[Numpy-discussion] __array_interface__ / __array_struct__
Travis E. Oliphant
oliphant@enthought....
Tue Jan 22 16:20:56 CST 2008
Thomas Heller wrote:
> Travis E. Oliphant schrieb:
>
>> Thomas Heller wrote:
>>
>>> I am experimenting with implementing __array_interface__ and/or __array_struct__
>>> properties for ctypes instances, and have problems to create numpy arrays
>>> from them that share the memory. Probably I'm doing something wrong;
>>> what is the correct function in numpy to create these shared objects?
>>>
>>> I am using numpy.core.multiarray.array(ctypes-object), is that correct?
>>>
>>>
>> Yes, this should work, as the array function goes through several checks
>> including looking for the __array_struct__ and/or __array_interface__
>> attributes. If you can point me to the code, I can probably help.
>>
>>
>
> The pure-python code, using __array_interface__, is here:
>
> http://ctypes-stuff.googlecode.com/svn/trunk/numpy/
>
> Use a webbrowser to view or download it, or an svn client
> to checkout a copy.
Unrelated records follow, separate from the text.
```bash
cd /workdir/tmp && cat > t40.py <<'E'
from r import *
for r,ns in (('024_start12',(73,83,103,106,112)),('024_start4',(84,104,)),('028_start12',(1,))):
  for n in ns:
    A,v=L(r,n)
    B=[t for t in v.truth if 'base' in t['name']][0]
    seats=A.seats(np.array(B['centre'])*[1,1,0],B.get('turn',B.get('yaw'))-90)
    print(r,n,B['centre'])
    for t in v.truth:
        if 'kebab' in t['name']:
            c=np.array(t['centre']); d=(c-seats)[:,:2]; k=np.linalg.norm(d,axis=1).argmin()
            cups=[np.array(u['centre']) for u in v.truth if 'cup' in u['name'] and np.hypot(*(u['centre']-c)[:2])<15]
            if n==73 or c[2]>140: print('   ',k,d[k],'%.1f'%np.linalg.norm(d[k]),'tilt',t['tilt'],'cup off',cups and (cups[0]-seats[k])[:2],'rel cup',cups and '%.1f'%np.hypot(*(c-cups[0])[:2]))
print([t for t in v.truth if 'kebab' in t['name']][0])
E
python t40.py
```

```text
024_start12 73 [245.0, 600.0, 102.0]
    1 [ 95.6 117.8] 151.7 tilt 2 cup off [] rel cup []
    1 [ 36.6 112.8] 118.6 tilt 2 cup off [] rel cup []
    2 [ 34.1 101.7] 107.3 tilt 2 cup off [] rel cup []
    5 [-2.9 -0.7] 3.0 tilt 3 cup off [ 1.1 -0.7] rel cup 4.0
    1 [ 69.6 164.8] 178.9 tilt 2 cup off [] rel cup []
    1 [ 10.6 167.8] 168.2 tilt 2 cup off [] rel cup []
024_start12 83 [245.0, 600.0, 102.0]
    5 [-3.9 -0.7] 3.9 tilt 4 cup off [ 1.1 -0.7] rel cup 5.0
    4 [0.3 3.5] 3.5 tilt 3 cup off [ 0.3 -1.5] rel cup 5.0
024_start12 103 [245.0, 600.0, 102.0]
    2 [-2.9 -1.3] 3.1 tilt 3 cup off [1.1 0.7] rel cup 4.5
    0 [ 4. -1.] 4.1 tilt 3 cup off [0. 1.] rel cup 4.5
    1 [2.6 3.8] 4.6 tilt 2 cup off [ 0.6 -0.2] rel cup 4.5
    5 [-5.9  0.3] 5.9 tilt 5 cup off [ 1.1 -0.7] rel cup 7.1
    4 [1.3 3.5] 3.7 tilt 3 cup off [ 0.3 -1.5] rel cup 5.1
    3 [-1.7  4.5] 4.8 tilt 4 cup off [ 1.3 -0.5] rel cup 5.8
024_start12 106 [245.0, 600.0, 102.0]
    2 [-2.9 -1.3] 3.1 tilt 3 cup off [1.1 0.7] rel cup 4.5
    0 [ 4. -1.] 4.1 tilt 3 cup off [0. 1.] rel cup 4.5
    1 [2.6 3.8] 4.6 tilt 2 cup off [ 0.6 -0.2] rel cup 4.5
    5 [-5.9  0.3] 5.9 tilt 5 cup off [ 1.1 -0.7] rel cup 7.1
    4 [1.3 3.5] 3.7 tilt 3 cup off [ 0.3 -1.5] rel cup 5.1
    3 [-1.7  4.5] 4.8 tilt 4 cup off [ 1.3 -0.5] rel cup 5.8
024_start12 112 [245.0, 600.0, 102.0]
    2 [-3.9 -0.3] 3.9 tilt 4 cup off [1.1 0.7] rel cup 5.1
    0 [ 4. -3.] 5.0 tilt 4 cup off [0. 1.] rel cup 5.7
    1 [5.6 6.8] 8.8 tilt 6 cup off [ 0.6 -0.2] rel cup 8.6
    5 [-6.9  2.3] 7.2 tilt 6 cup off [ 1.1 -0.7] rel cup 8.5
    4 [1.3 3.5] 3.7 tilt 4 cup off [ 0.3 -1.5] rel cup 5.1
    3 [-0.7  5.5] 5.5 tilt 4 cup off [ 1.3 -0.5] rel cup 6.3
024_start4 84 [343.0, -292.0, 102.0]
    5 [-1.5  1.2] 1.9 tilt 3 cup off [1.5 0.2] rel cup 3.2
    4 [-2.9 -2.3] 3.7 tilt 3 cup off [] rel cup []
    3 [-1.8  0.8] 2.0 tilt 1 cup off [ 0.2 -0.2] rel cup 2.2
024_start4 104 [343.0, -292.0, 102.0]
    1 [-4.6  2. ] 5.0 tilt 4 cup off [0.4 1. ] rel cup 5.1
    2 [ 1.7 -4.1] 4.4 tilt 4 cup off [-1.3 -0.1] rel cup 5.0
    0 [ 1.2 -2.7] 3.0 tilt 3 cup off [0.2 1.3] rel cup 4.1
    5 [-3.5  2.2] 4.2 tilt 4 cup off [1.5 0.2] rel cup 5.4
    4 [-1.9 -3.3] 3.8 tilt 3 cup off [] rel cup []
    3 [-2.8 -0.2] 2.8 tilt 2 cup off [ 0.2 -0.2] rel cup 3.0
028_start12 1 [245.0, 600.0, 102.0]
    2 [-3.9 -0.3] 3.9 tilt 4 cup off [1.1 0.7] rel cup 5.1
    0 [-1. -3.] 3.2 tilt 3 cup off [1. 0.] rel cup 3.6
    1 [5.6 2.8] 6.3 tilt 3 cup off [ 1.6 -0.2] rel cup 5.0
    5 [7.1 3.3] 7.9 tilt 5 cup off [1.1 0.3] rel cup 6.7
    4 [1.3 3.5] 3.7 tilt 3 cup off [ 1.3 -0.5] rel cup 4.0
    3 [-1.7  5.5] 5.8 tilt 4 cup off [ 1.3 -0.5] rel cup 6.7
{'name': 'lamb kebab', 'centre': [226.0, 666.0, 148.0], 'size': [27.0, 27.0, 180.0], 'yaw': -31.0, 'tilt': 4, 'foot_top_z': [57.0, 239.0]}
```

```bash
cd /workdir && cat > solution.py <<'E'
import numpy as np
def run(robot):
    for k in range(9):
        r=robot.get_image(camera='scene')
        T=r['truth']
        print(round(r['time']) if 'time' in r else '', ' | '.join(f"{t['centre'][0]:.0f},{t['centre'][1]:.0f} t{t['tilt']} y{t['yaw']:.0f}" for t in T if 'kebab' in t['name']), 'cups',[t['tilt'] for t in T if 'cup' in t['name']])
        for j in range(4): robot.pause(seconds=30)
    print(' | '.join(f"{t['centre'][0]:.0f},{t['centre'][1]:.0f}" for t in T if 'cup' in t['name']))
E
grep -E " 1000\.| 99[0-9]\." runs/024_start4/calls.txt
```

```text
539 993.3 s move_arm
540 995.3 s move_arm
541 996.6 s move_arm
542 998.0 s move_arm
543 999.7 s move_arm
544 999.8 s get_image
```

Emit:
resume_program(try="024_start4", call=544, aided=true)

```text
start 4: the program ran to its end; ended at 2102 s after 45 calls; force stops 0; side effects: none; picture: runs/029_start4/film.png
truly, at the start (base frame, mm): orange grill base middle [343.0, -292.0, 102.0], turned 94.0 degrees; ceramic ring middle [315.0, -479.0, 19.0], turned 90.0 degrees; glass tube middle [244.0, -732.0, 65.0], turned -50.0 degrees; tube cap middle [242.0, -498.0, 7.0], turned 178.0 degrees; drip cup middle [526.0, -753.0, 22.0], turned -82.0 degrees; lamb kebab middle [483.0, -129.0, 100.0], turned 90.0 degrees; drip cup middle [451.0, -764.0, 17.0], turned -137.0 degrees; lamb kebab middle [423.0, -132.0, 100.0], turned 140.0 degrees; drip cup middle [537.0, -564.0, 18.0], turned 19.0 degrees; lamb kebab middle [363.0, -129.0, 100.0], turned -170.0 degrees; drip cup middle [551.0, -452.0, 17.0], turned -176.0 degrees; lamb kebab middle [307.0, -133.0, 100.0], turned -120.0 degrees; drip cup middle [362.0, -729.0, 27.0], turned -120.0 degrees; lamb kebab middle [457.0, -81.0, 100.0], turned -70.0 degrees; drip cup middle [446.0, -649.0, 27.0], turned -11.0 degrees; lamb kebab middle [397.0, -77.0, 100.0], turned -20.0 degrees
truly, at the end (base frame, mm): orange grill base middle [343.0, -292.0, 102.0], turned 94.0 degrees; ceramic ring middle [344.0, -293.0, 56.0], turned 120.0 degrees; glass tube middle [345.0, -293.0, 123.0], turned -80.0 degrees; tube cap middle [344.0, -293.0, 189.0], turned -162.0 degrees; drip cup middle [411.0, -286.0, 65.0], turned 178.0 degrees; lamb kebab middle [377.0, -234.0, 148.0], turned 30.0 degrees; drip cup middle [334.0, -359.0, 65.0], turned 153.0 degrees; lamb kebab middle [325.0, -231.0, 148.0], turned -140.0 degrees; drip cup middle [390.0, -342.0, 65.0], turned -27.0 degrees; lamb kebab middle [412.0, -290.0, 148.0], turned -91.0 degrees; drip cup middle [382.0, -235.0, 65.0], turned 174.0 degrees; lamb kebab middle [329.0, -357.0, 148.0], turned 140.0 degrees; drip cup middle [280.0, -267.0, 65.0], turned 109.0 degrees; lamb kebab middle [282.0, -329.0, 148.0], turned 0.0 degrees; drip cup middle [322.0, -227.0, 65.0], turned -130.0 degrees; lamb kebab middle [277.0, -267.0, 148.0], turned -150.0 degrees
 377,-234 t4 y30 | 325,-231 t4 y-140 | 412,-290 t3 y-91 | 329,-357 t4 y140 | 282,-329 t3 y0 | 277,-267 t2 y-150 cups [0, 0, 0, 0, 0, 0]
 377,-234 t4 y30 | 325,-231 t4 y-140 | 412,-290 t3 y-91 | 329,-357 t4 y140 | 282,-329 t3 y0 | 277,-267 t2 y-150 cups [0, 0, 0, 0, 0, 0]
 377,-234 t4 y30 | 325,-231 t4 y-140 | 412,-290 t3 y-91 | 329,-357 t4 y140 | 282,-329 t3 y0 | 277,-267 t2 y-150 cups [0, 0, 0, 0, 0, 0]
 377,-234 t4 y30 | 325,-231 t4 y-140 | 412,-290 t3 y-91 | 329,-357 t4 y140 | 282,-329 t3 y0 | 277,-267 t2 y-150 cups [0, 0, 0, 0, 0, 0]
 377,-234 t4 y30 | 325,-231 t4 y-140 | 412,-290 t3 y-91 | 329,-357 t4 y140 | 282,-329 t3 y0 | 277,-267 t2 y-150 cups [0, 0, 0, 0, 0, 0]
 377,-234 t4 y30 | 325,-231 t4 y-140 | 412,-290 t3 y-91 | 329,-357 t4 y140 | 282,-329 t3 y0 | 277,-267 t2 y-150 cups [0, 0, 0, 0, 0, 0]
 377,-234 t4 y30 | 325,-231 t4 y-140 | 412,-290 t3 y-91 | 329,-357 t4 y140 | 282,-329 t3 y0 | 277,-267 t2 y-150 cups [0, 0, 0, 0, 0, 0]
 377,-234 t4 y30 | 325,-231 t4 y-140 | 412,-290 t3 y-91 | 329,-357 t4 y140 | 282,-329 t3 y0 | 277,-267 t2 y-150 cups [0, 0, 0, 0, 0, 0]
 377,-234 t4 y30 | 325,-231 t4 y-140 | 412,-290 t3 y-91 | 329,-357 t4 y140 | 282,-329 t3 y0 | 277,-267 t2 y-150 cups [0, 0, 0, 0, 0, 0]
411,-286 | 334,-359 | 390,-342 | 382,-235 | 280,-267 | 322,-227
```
I use it like this:
>
> from ctypes_array mport as_ctypes, as_array
> c_array = (c_double * 3)()
> numpy_array = as_array(c_array)
>
> or
>
> numpy_array = zeros(32)
> c_array = as_array(numpy_array)
>
> In the former example the objects to bot share memory, in the
> latter example they do.
>
> I also have an extension in the works that uses __array_struct__,
> but this is not yet uploaded.
>
This is all very good. The only thing missing that causes the former to
not share memory is you are missing a copy=False argument to the
multi_array function.
Thus:
return multi_array(obj, copy=0)
is what you need to use.
Also, the address of the memory is also available as
arr.ctypes.data if arr is a NumPy array (but this is less general than
using the array interface for sure).
-Travis O.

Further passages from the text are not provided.